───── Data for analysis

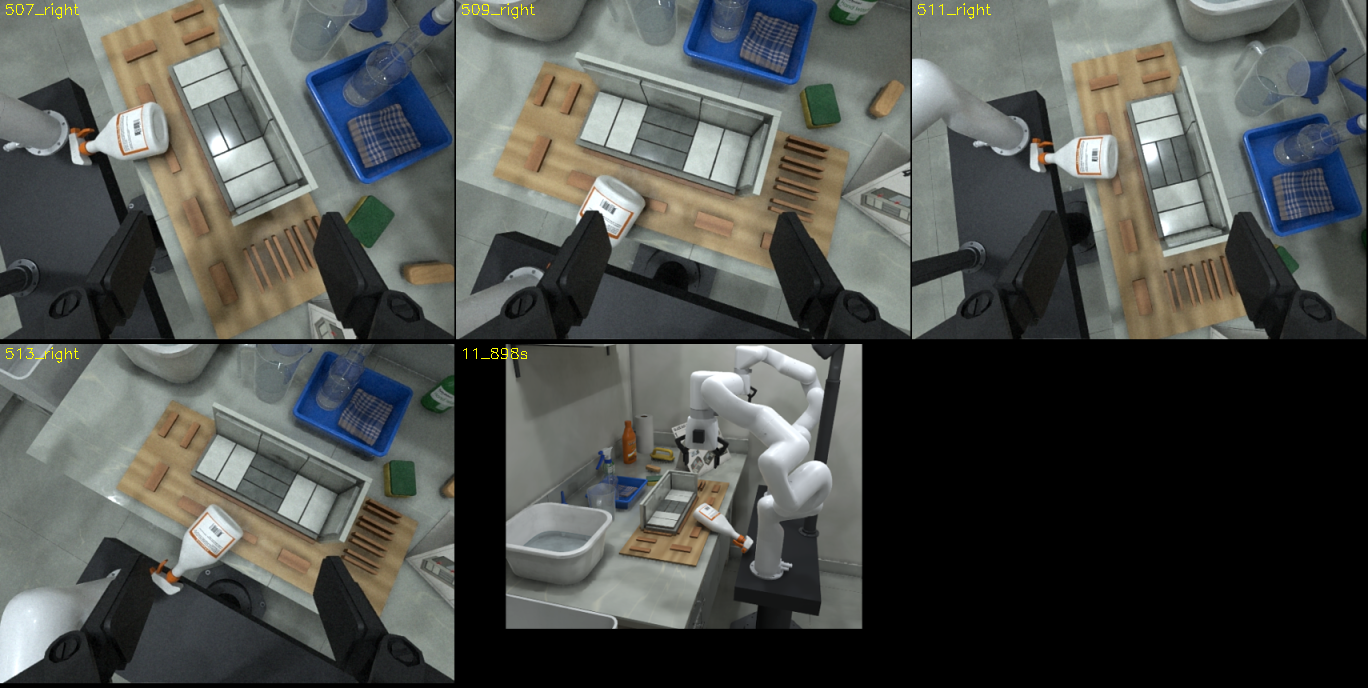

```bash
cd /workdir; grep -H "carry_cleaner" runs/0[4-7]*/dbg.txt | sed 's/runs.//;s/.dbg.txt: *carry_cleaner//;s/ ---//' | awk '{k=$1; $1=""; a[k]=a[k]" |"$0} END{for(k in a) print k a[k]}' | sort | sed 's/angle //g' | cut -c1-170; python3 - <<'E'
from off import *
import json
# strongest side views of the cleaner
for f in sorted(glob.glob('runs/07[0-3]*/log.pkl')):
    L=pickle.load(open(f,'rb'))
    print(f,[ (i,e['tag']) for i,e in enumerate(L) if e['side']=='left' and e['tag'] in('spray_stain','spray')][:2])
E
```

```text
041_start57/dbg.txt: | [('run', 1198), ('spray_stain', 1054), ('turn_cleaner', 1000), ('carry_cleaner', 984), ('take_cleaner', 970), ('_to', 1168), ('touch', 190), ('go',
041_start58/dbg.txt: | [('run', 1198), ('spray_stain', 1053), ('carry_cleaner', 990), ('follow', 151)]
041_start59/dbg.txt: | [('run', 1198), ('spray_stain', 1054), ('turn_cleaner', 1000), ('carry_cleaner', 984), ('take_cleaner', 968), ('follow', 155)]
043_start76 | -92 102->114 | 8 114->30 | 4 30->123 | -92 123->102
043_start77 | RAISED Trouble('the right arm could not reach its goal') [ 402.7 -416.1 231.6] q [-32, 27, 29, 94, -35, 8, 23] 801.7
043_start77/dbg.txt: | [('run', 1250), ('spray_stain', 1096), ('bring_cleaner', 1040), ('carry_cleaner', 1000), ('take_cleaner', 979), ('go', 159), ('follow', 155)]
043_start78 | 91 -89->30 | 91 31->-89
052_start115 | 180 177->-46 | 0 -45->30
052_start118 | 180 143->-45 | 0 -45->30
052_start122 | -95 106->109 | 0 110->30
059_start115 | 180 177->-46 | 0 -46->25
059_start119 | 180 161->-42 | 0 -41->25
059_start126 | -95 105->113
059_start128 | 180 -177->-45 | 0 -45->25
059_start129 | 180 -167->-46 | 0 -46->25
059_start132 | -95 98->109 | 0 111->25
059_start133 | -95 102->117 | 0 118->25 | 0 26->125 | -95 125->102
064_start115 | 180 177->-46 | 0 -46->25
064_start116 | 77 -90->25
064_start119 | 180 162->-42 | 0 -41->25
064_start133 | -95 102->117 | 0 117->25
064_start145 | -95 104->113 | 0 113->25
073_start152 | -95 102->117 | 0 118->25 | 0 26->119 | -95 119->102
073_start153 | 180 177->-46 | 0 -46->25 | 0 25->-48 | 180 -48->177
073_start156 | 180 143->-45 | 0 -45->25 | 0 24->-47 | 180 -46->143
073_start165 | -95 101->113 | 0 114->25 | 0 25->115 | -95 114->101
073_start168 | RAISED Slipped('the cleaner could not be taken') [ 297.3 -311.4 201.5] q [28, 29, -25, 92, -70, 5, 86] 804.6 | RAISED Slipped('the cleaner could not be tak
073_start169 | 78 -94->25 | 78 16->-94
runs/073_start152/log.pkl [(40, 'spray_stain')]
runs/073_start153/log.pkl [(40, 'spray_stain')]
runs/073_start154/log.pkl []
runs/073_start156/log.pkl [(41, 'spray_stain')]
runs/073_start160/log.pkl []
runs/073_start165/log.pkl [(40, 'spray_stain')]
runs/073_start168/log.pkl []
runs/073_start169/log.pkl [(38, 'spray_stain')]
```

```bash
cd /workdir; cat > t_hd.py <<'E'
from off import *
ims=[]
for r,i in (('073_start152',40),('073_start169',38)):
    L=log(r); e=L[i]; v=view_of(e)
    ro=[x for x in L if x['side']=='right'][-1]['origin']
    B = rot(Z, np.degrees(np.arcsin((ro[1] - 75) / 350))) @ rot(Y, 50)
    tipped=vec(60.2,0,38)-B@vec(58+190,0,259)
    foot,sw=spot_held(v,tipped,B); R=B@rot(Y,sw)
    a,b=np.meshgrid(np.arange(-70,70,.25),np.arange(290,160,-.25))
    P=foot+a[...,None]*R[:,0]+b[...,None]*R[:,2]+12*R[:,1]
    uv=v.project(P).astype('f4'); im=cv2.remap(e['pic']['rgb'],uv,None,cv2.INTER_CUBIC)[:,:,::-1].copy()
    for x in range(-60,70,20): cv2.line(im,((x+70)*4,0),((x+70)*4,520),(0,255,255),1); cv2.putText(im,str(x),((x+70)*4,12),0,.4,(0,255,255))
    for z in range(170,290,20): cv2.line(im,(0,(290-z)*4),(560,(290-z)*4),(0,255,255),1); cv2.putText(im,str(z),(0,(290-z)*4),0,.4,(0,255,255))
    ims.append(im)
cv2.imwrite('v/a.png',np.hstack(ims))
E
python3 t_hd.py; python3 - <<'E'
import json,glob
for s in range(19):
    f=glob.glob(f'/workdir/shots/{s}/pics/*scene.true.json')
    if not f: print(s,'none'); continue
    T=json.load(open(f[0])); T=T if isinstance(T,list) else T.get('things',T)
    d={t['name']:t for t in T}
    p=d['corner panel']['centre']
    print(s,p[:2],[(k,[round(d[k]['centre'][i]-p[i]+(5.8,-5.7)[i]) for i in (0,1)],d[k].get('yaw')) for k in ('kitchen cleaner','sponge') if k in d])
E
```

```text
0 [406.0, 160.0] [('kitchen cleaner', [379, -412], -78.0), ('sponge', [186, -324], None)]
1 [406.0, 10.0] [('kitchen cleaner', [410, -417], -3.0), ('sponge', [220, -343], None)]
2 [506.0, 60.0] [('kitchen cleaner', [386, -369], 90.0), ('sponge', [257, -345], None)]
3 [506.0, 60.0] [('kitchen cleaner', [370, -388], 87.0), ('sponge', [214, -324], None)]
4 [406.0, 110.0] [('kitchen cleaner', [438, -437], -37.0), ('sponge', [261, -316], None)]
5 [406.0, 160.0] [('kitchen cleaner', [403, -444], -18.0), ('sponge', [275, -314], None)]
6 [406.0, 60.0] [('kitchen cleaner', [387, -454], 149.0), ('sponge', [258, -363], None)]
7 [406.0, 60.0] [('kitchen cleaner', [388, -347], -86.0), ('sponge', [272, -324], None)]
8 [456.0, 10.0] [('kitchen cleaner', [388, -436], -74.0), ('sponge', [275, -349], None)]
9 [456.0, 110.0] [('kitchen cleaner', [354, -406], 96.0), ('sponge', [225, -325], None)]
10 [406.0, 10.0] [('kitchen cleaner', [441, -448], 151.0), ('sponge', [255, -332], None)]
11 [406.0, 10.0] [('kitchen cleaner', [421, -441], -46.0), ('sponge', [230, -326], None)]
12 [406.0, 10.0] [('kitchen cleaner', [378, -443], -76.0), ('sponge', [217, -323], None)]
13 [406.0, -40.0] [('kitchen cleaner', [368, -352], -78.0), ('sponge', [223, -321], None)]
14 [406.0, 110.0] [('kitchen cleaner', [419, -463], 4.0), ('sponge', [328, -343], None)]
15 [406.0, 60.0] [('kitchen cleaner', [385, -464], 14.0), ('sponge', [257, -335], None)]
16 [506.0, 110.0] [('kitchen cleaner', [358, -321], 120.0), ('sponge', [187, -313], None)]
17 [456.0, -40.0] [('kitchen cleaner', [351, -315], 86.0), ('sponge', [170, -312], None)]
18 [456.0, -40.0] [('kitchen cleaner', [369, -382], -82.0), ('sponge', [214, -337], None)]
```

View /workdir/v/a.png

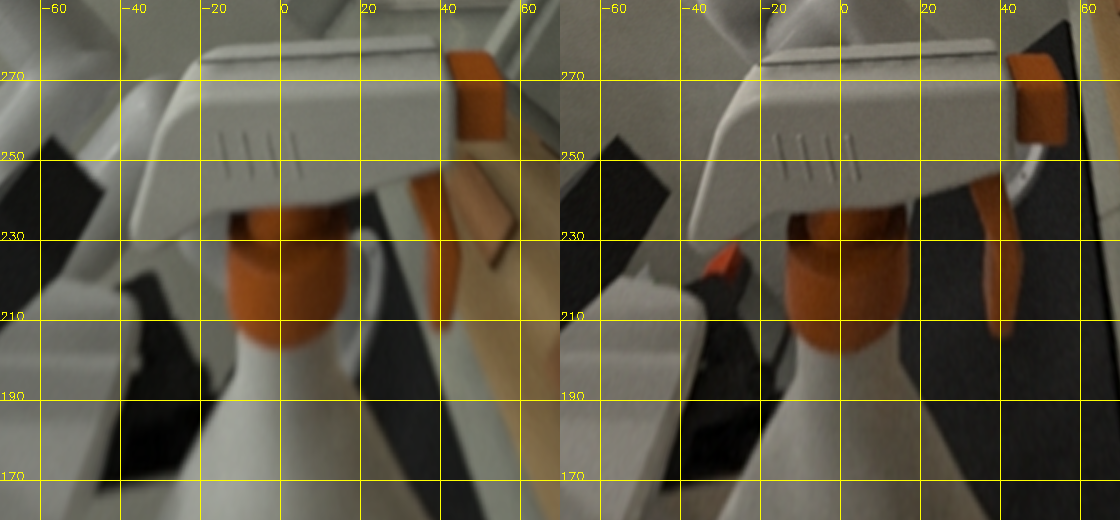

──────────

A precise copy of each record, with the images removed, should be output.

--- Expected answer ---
```bash
cd /workdir; grep -H "carry_cleaner" runs/0[4-7]*/dbg.txt | sed 's/runs.//;s/.dbg.txt: *carry_cleaner//;s/ ---//' | awk '{k=$1; $1=""; a[k]=a[k]" |"$0} END{for(k in a) print k a[k]}' | sort | sed 's/angle //g' | cut -c1-170; python3 - <<'E'
from off import *
import json
# strongest side views of the cleaner
for f in sorted(glob.glob('runs/07[0-3]*/log.pkl')):
    L=pickle.load(open(f,'rb'))
    print(f,[ (i,e['tag']) for i,e in enumerate(L) if e['side']=='left' and e['tag'] in('spray_stain','spray')][:2])
E
```

```text
041_start57/dbg.txt: | [('run', 1198), ('spray_stain', 1054), ('turn_cleaner', 1000), ('carry_cleaner', 984), ('take_cleaner', 970), ('_to', 1168), ('touch', 190), ('go',
041_start58/dbg.txt: | [('run', 1198), ('spray_stain', 1053), ('carry_cleaner', 990), ('follow', 151)]
041_start59/dbg.txt: | [('run', 1198), ('spray_stain', 1054), ('turn_cleaner', 1000), ('carry_cleaner', 984), ('take_cleaner', 968), ('follow', 155)]
043_start76 | -92 102->114 | 8 114->30 | 4 30->123 | -92 123->102
043_start77 | RAISED Trouble('the right arm could not reach its goal') [ 402.7 -416.1 231.6] q [-32, 27, 29, 94, -35, 8, 23] 801.7
043_start77/dbg.txt: | [('run', 1250), ('spray_stain', 1096), ('bring_cleaner', 1040), ('carry_cleaner', 1000), ('take_cleaner', 979), ('go', 159), ('follow', 155)]
043_start78 | 91 -89->30 | 91 31->-89
052_start115 | 180 177->-46 | 0 -45->30
052_start118 | 180 143->-45 | 0 -45->30
052_start122 | -95 106->109 | 0 110->30
059_start115 | 180 177->-46 | 0 -46->25
059_start119 | 180 161->-42 | 0 -41->25
059_start126 | -95 105->113
059_start128 | 180 -177->-45 | 0 -45->25
059_start129 | 180 -167->-46 | 0 -46->25
059_start132 | -95 98->109 | 0 111->25
059_start133 | -95 102->117 | 0 118->25 | 0 26->125 | -95 125->102
064_start115 | 180 177->-46 | 0 -46->25
064_start116 | 77 -90->25
064_start119 | 180 162->-42 | 0 -41->25
064_start133 | -95 102->117 | 0 117->25
064_start145 | -95 104->113 | 0 113->25
073_start152 | -95 102->117 | 0 118->25 | 0 26->119 | -95 119->102
073_start153 | 180 177->-46 | 0 -46->25 | 0 25->-48 | 180 -48->177
073_start156 | 180 143->-45 | 0 -45->25 | 0 24->-47 | 180 -46->143
073_start165 | -95 101->113 | 0 114->25 | 0 25->115 | -95 114->101
073_start168 | RAISED Slipped('the cleaner could not be taken') [ 297.3 -311.4 201.5] q [28, 29, -25, 92, -70, 5, 86] 804.6 | RAISED Slipped('the cleaner could not be tak
073_start169 | 78 -94->25 | 78 16->-94
runs/073_start152/log.pkl [(40, 'spray_stain')]
runs/073_start153/log.pkl [(40, 'spray_stain')]
runs/073_start154/log.pkl []
runs/073_start156/log.pkl [(41, 'spray_stain')]
runs/073_start160/log.pkl []
runs/073_start165/log.pkl [(40, 'spray_stain')]
runs/073_start168/log.pkl []
runs/073_start169/log.pkl [(38, 'spray_stain')]
```

```bash
cd /workdir; cat > t_hd.py <<'E'
from off import *
ims=[]
for r,i in (('073_start152',40),('073_start169',38)):
    L=log(r); e=L[i]; v=view_of(e)
    ro=[x for x in L if x['side']=='right'][-1]['origin']
    B = rot(Z, np.degrees(np.arcsin((ro[1] - 75) / 350))) @ rot(Y, 50)
    tipped=vec(60.2,0,38)-B@vec(58+190,0,259)
    foot,sw=spot_held(v,tipped,B); R=B@rot(Y,sw)
    a,b=np.meshgrid(np.arange(-70,70,.25),np.arange(290,160,-.25))
    P=foot+a[...,None]*R[:,0]+b[...,None]*R[:,2]+12*R[:,1]
    uv=v.project(P).astype('f4'); im=cv2.remap(e['pic']['rgb'],uv,None,cv2.INTER_CUBIC)[:,:,::-1].copy()
    for x in range(-60,70,20): cv2.line(im,((x+70)*4,0),((x+70)*4,520),(0,255,255),1); cv2.putText(im,str(x),((x+70)*4,12),0,.4,(0,255,255))
    for z in range(170,290,20): cv2.line(im,(0,(290-z)*4),(560,(290-z)*4),(0,255,255),1); cv2.putText(im,str(z),(0,(290-z)*4),0,.4,(0,255,255))
    ims.append(im)
cv2.imwrite('v/a.png',np.hstack(ims))
E
python3 t_hd.py; python3 - <<'E'
import json,glob
for s in range(19):
    f=glob.glob(f'/workdir/shots/{s}/pics/*scene.true.json')
    if not f: print(s,'none'); continue
    T=json.load(open(f[0])); T=T if isinstance(T,list) else T.get('things',T)
    d={t['name']:t for t in T}
    p=d['corner panel']['centre']
    print(s,p[:2],[(k,[round(d[k]['centre'][i]-p[i]+(5.8,-5.7)[i]) for i in (0,1)],d[k].get('yaw')) for k in ('kitchen cleaner','sponge') if k in d])
E
```

```text
0 [406.0, 160.0] [('kitchen cleaner', [379, -412], -78.0), ('sponge', [186, -324], None)]
1 [406.0, 10.0] [('kitchen cleaner', [410, -417], -3.0), ('sponge', [220, -343], None)]
2 [506.0, 60.0] [('kitchen cleaner', [386, -369], 90.0), ('sponge', [257, -345], None)]
3 [506.0, 60.0] [('kitchen cleaner', [370, -388], 87.0), ('sponge', [214, -324], None)]
4 [406.0, 110.0] [('kitchen cleaner', [438, -437], -37.0), ('sponge', [261, -316], None)]
5 [406.0, 160.0] [('kitchen cleaner', [403, -444], -18.0), ('sponge', [275, -314], None)]
6 [406.0, 60.0] [('kitchen cleaner', [387, -454], 149.0), ('sponge', [258, -363], None)]
7 [406.0, 60.0] [('kitchen cleaner', [388, -347], -86.0), ('sponge', [272, -324], None)]
8 [456.0, 10.0] [('kitchen cleaner', [388, -436], -74.0), ('sponge', [275, -349], None)]
9 [456.0, 110.0] [('kitchen cleaner', [354, -406], 96.0), ('sponge', [225, -325], None)]
10 [406.0, 10.0] [('kitchen cleaner', [441, -448], 151.0), ('sponge', [255, -332], None)]
11 [406.0, 10.0] [('kitchen cleaner', [421, -441], -46.0), ('sponge', [230, -326], None)]
12 [406.0, 10.0] [('kitchen cleaner', [378, -443], -76.0), ('sponge', [217, -323], None)]
13 [406.0, -40.0] [('kitchen cleaner', [368, -352], -78.0), ('sponge', [223, -321], None)]
14 [406.0, 110.0] [('kitchen cleaner', [419, -463], 4.0), ('sponge', [328, -343], None)]
15 [406.0, 60.0] [('kitchen cleaner', [385, -464], 14.0), ('sponge', [257, -335], None)]
16 [506.0, 110.0] [('kitchen cleaner', [358, -321], 120.0), ('sponge', [187, -313], None)]
17 [456.0, -40.0] [('kitchen cleaner', [351, -315], 86.0), ('sponge', [170, -312], None)]
18 [456.0, -40.0] [('kitchen cleaner', [369, -382], -82.0), ('sponge', [214, -337], None)]
```

View /workdir/v/a.png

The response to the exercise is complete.